I was 22 when I went to work on Drake’s Island in April 1979.  A friend of mine was head of climbing; they were short of instructors and Pete phoned to see if I wanted a job for the summer.  At the interview we drank coffee and talked about climbing for a couple of hours and Pete said I’d be starting the following Monday.  No HR, CVs, or references. On the Monday in question I turned up at Millbay docks which then was a working, if slightly run down, commercial dock.  The Island boat left from Trinity Pier and that first day I heaved my belongings onto Sir Egbert Cadbury, a 32 ft Cheverton workboat, which was slightly underpowered by its four-cylinder Perkins diesel.  Known affectionately as ‘Chocky’, she was the Island’s workhorse, running from 0800 every morning to ferry staff, food, building materials, chandlery and everything else that was needed to supply the Adventure Centre. In early April there were no courses running – that was still a few weeks off – and so my first lunch was taken in the dining room at the western end of the barrack block with around 20 staff.  The food was good but I was aware that there was a bit of an atmosphere and it turned out that I had arrived at the end of an acrimonious falling out between the senior staff and the Warden.  I was never privy to the circumstances but by mid afternoon the Warden had packed his bags and left on Chocky, and I was left wondering what I might have let myself in for.

The Barrack Block back in the Adventure Centre Days. The Western End is to the left.

The next few weeks were pretty hard work.  We were finishing building the climbing wall on the moat wall behind the casemates and most days involved mixing concrete, chipping out old pointing, and lugging what seemed to be an endless amount of supplies up from the boat.  At the time the old steel stairs up to the jetty were well past their sell by date – steep, narrow, rusty, pitted with holes and generally downright dangerous.  Plans were afoot for them to be replaced but it couldn’t be done until after the season was over so for the time being we had to grit our teeth and get on with it.  The hard standing to the west of the jetty was being built by the Youth Opportunities scheme, and the boathouse was going on top of that.  This meant tonnes, literally, of sand, cement, concrete blocks and assorted building materials had to be carried down the steps at Mill Bay, loaded onto Chocky, and unloaded onto the jetty before being carried to wherever they were needed.  We were young and strong but it was punishing.  We came to regard it as hard labour and the Island as our Alcatraz – a nickname that stuck.

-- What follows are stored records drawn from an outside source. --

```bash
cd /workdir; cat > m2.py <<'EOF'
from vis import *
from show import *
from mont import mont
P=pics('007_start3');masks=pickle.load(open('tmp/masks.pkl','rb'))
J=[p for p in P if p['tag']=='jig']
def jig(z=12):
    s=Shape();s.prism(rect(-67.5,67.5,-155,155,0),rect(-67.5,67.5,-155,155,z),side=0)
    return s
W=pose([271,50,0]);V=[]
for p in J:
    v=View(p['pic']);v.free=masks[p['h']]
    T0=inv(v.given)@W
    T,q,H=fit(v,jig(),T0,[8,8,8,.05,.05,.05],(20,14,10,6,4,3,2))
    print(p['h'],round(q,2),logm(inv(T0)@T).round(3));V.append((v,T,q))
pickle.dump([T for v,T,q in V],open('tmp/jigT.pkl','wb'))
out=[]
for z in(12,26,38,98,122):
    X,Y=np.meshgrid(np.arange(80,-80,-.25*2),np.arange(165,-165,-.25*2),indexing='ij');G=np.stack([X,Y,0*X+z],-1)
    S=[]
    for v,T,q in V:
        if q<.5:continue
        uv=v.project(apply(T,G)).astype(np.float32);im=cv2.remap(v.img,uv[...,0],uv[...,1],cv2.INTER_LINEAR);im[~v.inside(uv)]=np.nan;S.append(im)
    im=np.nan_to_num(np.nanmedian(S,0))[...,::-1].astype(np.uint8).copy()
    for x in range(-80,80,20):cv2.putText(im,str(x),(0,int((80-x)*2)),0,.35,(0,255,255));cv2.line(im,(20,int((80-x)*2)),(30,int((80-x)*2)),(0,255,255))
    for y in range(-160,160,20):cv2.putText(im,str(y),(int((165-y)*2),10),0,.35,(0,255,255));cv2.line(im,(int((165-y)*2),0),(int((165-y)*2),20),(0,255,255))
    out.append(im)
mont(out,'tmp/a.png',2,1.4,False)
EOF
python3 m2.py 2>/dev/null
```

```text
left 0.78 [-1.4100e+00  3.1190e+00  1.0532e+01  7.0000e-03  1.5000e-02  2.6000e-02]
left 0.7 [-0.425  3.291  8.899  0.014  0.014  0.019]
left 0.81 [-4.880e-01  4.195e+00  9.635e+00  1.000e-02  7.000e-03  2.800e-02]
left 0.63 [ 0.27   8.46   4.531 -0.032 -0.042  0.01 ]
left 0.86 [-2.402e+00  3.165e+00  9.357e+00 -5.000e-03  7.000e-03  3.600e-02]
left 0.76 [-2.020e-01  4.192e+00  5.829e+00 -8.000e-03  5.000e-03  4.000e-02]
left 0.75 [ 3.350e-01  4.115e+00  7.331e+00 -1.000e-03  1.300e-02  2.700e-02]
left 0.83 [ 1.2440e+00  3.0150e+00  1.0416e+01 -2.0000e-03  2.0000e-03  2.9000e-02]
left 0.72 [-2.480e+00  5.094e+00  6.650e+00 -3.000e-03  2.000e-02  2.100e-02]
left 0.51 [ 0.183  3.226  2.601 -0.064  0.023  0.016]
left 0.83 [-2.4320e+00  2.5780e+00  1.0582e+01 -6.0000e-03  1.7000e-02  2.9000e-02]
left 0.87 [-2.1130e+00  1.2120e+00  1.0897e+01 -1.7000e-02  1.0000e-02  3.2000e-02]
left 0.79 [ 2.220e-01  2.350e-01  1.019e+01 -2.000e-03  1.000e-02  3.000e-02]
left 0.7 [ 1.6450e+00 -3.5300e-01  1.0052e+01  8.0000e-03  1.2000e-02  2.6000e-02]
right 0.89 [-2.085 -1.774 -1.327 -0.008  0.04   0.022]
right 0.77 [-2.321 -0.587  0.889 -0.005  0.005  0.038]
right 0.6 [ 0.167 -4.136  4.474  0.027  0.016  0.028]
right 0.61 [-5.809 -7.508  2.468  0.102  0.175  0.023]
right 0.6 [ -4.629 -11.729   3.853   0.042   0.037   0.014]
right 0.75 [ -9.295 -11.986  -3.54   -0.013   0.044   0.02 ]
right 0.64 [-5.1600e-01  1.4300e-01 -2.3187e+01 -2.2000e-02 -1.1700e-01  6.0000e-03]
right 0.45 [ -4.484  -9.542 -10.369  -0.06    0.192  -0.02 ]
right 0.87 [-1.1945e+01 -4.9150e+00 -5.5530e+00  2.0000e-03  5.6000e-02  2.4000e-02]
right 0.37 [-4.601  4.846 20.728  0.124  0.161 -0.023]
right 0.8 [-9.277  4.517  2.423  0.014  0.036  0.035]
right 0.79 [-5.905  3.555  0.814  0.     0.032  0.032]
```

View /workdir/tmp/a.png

Every few days we’d have a day or two of staff training as a reward for our efforts.  We climbers spent a lot of time scrambling up and down everything suitable, getting to know where we’d be teaching our charges when they arrived.  The climbing wall was short and fierce with one or two routes that were genuinely hard.  On the back of the Island was the buttress, easy angled but big enough (50ft?) to give real feeling of adventure for a primary school kid abseiling down above a big swell before climbing back up again.  A more spectacular abseil was that from the crane buttress above the hard standing – maybe 60 feet hanging out in space, though for us instructors the worst bit was inching out along the steel beam that formed the jib of the crane to rig the slings in the first place.  The torpedo chute in the casemates provided hours of fun trying to get up it without using the rails on each side, and general messing around in the tunnels could occupy a wet afternoon.

The complete traverse of the Island at water level provided a good challenge.  Best done around high tide in order to soften the landing, it started from the slipway and went clockwise all the way round before ending on the beach by the jetty.  The highlight was Razor Blades Cove to the west of the casemates and at the southernmost point of the Island.  Here, an overhanging wall striated with veins of hand-shredding quartz had to be negotiated; few attempts ended bloodless or dry shod.

The Island at high tide in the 1980’s. Razor Blades Cove will be just to the left of the casemates.

The first groups of kids arrived sometime after Easter. The non-residential groups were almost exclusively primary school groups from the Plymouth area and arrived each morning with their teachers and a packed lunch, going back home each evening after their day of activities. Residential kids stayed on the island, arriving on a Sunday evening and leaving on the following Saturday morning.  They came from far and wide and were almost exclusively secondary school groups.  Wellington School, Cheltenham College, Tiverton Comprehensive and USAF Chicksands were among the regular visitors, coming back year after year and bringing up to 72 kids and perhaps 12 staff.  We got to know them all quite well over the years. All the kids were brought over on the Lady Elizabeth, one of the tourist boats, with the familiar livery of blue hull, white superstructure and red funnel. She plied her way from the Mayflower Steps to the Island several times a day, seven days week in the season, putting ashore each time she tied up 50 or 60 tourists who would picnic on the beaches and spend money in the little shop up by the QHM’s mast. There was something of a love/hate relationship with the tourists – we needed their money but having them wandering around the steep, unfenced slopes was a distraction we could do without, and in the nesting season they would get attacked by seagulls and then blame us.  It was usually with a sense of relief that we watched the last tourist boat of the day depart.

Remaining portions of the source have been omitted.